1,7 Prozent mehr Geld, aber erst ab Juli 2025, weitere 1,9 Prozent ab Juli 2026 – für eine Laufzeit von 27 Monaten. Dieses Angebot haben die Arbeitgeber in der zweiten Runde der Tarifverhandlungen in der Metall- und Elektroindustrie vorgelegt. Für die IG Metall ist das: zu spät, zu lang, zu wenig.

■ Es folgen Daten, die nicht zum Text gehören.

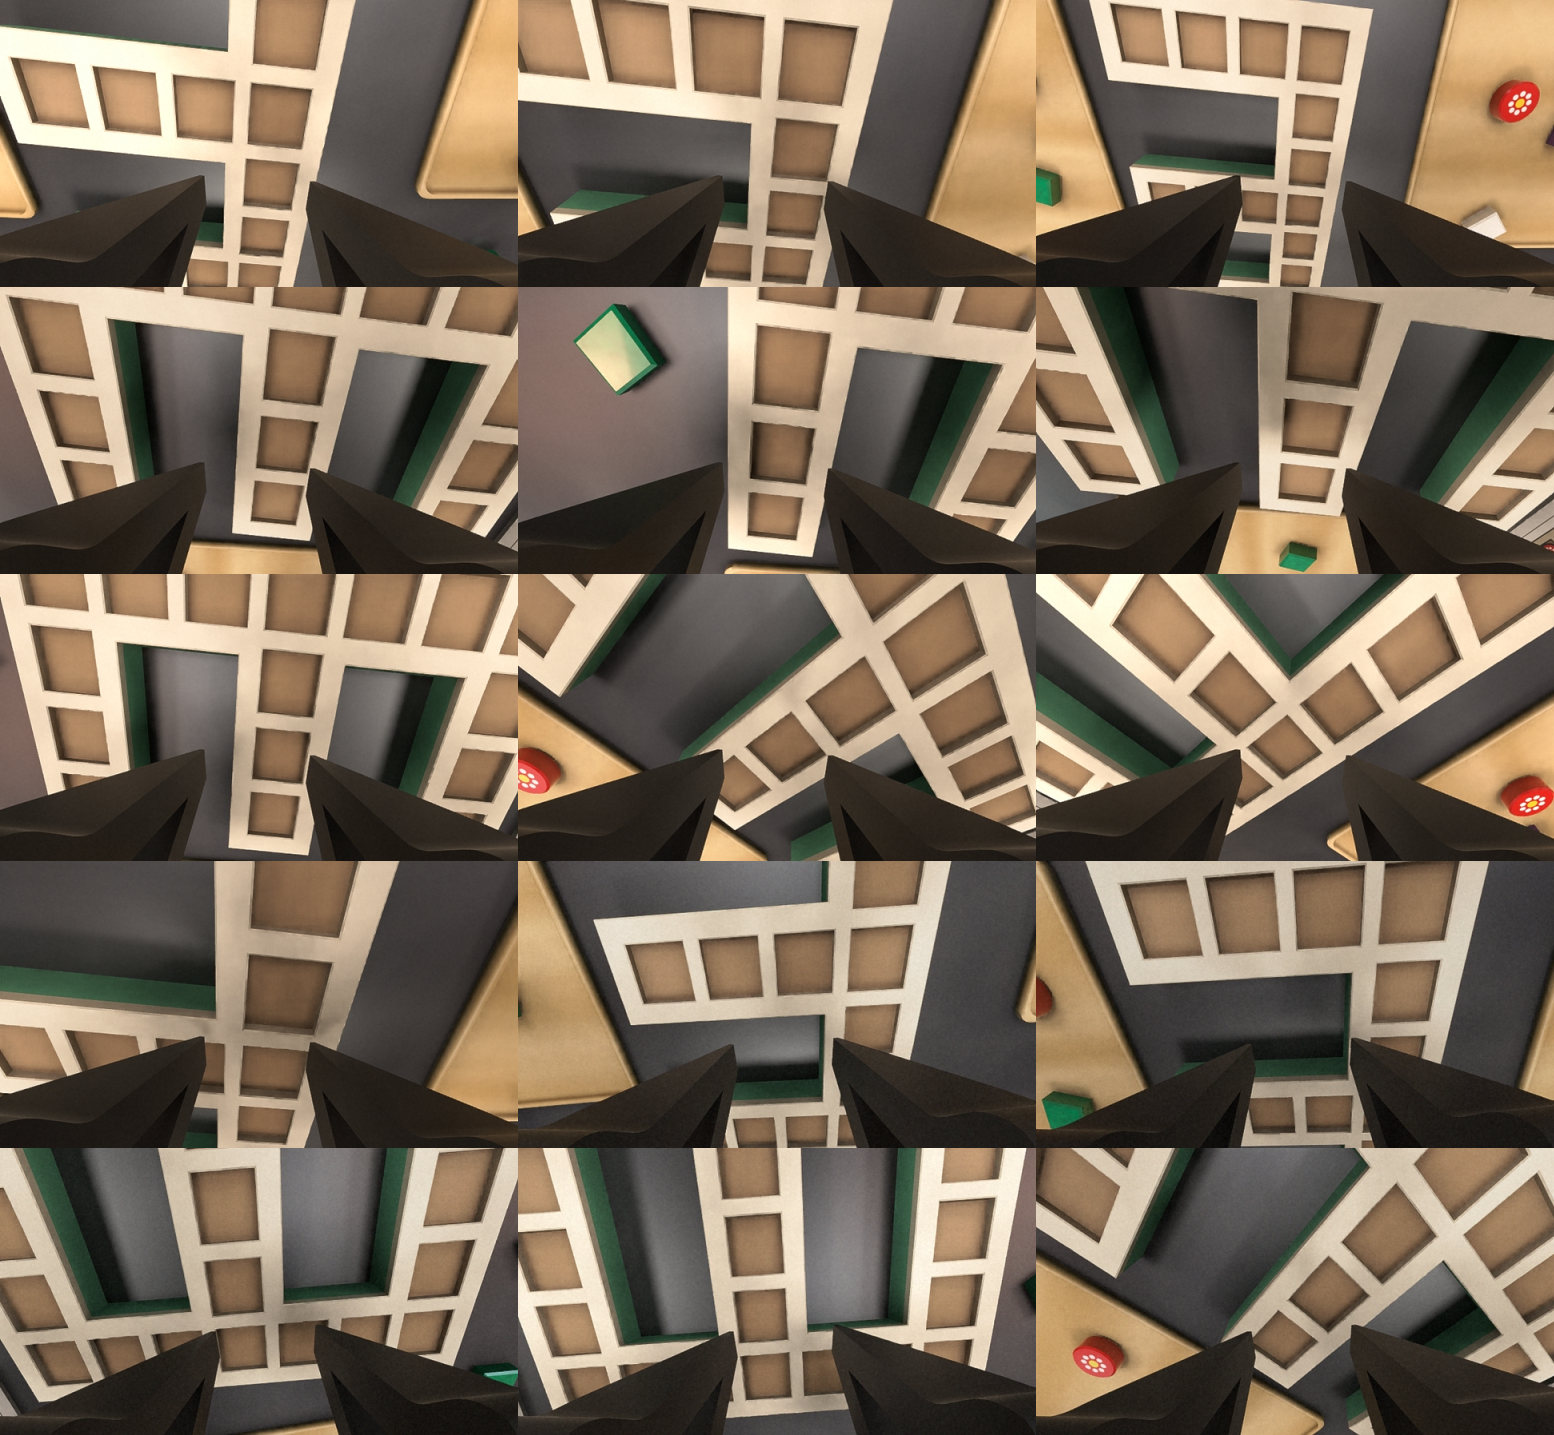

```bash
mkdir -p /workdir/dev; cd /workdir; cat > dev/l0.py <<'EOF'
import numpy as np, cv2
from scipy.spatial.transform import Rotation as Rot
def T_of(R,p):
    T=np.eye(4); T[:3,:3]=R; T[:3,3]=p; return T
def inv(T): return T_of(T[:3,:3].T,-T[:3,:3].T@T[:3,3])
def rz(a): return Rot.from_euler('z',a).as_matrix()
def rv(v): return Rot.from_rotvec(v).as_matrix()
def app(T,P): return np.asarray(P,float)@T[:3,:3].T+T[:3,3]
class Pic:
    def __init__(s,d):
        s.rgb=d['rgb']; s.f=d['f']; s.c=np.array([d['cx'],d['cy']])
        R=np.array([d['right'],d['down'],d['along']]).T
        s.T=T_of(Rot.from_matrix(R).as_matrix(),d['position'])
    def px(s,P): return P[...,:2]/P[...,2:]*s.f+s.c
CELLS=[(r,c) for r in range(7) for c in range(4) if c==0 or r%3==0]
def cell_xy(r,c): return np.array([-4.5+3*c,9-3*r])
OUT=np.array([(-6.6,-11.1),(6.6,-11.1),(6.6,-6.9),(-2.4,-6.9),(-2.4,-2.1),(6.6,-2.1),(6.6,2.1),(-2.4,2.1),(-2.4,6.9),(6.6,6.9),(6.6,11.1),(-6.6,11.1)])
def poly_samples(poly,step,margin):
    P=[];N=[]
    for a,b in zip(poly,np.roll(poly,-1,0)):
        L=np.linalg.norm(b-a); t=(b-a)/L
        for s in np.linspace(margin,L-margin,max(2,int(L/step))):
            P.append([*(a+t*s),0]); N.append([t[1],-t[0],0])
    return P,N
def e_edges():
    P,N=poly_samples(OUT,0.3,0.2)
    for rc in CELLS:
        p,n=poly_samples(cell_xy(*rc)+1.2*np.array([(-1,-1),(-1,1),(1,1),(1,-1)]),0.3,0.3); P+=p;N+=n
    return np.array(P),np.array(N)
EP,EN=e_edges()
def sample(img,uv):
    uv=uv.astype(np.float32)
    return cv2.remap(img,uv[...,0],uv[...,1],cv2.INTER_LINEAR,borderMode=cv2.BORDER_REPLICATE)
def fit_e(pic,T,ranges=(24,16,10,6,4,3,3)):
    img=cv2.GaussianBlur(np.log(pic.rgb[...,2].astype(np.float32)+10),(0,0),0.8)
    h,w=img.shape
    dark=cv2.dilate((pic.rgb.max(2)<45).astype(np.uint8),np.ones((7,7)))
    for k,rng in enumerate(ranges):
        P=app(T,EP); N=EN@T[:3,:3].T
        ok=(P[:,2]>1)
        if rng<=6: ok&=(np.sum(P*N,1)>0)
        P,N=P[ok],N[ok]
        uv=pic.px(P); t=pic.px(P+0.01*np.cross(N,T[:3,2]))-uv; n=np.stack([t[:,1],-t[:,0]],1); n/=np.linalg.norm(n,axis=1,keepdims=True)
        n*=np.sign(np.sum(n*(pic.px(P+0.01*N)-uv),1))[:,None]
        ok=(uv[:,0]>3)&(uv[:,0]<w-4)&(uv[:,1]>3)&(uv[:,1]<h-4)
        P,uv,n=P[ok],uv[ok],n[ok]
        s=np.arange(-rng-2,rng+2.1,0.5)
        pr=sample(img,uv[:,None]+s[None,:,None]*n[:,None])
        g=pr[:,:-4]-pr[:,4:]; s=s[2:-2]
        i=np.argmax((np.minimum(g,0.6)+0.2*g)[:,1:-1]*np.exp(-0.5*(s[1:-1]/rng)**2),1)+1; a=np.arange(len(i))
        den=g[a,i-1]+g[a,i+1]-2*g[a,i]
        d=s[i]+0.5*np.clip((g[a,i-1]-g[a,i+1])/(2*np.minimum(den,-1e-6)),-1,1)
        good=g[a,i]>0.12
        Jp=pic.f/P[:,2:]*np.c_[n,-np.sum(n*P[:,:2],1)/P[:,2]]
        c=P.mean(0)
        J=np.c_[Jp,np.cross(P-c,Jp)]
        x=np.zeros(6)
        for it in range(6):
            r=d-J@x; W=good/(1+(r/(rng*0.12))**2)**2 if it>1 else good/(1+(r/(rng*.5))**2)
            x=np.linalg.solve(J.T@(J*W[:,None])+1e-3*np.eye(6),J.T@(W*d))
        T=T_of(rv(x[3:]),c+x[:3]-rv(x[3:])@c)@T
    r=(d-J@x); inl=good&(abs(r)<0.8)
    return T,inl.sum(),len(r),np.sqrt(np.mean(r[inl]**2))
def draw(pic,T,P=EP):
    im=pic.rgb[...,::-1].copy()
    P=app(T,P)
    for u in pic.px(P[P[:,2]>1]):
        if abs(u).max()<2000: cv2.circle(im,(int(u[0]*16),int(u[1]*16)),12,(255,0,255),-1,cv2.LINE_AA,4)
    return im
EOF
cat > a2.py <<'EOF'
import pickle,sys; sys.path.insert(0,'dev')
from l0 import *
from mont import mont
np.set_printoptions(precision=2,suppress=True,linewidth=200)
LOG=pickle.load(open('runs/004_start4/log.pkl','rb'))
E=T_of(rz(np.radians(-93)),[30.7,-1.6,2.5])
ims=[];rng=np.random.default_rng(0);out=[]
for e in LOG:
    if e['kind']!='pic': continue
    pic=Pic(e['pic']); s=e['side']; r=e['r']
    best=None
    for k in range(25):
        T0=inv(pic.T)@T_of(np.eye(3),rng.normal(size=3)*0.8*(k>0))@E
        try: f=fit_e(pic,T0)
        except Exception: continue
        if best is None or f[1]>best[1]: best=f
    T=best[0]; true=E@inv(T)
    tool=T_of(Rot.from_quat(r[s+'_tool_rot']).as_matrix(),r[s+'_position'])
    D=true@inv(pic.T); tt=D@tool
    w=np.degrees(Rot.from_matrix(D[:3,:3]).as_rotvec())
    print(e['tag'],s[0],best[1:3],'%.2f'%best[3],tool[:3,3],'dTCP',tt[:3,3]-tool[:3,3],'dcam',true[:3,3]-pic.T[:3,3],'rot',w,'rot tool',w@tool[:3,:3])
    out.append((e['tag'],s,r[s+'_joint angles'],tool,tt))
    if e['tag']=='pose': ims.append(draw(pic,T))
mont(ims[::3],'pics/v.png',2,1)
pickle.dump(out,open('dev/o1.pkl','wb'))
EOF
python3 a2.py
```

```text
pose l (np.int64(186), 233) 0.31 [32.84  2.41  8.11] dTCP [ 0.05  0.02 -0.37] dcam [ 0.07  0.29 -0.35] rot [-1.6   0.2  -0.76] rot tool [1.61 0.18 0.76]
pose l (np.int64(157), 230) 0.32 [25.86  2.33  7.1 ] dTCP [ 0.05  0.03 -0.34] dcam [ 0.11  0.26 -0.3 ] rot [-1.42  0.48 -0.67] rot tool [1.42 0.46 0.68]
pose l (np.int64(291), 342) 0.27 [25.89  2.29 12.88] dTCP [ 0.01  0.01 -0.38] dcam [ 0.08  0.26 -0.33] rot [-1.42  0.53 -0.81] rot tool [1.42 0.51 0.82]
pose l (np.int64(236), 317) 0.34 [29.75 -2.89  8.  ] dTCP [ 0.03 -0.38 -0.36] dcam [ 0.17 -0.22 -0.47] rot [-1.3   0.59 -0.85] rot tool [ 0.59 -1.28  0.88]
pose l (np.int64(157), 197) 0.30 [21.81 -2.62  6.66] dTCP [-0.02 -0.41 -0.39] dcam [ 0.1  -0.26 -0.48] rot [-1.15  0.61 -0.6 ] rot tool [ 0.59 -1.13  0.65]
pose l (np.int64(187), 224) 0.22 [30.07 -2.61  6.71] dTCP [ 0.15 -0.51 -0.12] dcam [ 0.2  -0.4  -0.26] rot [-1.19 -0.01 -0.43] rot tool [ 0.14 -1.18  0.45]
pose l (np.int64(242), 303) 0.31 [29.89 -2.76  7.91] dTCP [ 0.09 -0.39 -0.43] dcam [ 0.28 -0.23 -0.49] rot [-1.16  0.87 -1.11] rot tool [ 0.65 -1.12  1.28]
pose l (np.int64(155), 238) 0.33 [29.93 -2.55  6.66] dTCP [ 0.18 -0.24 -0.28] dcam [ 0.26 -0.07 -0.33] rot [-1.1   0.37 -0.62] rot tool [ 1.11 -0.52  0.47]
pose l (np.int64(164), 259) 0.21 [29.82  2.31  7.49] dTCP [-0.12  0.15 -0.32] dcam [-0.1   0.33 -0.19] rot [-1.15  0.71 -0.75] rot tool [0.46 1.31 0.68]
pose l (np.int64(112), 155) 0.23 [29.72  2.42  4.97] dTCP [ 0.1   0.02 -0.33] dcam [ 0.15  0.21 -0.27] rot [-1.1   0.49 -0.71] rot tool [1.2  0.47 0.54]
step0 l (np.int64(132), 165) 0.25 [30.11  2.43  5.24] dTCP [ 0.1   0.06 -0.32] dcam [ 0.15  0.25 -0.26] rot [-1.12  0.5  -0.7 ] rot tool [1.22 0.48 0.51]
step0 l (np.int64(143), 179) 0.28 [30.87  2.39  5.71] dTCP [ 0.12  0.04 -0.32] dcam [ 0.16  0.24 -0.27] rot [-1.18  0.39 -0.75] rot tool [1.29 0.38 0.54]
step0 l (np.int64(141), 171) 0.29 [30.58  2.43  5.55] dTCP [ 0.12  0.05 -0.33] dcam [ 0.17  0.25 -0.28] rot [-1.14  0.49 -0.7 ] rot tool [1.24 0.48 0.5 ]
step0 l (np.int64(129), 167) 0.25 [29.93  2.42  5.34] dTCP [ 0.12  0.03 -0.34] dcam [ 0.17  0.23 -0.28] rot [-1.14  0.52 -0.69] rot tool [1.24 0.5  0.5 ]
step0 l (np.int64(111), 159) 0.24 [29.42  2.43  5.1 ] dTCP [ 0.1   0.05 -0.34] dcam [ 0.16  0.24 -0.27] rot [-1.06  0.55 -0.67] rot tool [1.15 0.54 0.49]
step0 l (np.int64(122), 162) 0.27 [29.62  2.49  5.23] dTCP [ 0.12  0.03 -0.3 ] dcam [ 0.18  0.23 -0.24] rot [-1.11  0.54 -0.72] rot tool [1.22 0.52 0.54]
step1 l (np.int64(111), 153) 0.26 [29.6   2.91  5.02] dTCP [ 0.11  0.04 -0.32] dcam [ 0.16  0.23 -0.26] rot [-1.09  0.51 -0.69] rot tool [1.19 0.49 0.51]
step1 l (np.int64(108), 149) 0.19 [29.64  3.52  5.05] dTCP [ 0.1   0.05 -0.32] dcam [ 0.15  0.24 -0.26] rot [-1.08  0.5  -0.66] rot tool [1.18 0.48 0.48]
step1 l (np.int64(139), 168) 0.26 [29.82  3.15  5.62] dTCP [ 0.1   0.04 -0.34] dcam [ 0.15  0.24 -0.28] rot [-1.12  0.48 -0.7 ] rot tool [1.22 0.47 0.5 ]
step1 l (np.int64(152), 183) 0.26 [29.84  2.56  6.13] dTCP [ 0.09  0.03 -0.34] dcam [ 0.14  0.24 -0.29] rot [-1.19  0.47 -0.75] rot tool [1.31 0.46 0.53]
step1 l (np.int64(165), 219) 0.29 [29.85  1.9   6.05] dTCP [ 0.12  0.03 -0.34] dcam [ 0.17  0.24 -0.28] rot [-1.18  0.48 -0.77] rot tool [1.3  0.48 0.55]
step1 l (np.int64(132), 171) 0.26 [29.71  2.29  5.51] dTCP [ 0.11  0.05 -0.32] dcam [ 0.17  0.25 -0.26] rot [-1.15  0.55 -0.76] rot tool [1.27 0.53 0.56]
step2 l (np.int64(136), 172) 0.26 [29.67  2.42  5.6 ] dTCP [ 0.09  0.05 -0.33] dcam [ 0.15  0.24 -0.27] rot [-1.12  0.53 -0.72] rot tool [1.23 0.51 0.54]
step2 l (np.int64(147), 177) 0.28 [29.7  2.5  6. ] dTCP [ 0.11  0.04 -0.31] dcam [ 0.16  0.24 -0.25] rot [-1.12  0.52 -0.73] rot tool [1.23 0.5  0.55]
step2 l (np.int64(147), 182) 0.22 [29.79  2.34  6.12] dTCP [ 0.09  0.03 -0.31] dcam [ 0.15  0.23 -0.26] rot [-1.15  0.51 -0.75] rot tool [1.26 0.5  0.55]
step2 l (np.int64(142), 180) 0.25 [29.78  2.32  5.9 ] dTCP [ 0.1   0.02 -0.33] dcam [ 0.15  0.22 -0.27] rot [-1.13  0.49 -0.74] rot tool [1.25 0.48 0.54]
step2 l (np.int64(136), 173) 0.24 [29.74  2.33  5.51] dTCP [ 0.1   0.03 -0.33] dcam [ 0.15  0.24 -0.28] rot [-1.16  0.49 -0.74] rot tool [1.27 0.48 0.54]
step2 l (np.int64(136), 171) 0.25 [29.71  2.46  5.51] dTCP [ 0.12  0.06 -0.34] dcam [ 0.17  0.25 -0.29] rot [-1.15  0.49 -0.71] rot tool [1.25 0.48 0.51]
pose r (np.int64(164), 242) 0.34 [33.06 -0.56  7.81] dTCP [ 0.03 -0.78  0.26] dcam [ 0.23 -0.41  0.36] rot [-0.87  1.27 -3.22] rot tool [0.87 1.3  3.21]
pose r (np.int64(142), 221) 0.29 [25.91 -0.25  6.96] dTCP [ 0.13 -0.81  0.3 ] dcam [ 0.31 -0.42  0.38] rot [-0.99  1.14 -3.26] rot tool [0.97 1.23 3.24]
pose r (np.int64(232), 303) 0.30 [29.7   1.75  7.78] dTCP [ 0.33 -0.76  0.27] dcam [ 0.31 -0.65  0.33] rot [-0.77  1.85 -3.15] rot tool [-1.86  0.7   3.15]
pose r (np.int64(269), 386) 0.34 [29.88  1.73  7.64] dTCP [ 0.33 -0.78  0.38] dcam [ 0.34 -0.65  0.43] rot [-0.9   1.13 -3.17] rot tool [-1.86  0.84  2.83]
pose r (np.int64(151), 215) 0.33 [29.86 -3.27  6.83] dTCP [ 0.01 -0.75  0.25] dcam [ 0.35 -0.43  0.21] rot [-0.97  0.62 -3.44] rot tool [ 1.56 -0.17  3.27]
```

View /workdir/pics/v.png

Auch die zweite Runde der Tarifverhandlungen in der Metall- und Elektroindustrie endete in bisher neun Tarifgebieten ohne Ergebnis. Zwar legten die Arbeitgeber ein Angebot vor – doch das ist aus Sicht der IG Metall enttäuschend: 1,7 Prozent mehr Geld, aber erst ab Juli 2025, weitere 1,9 Prozent ab Juli 2026 – für eine Laufzeit von 27 Monate, also bis Ende 2026.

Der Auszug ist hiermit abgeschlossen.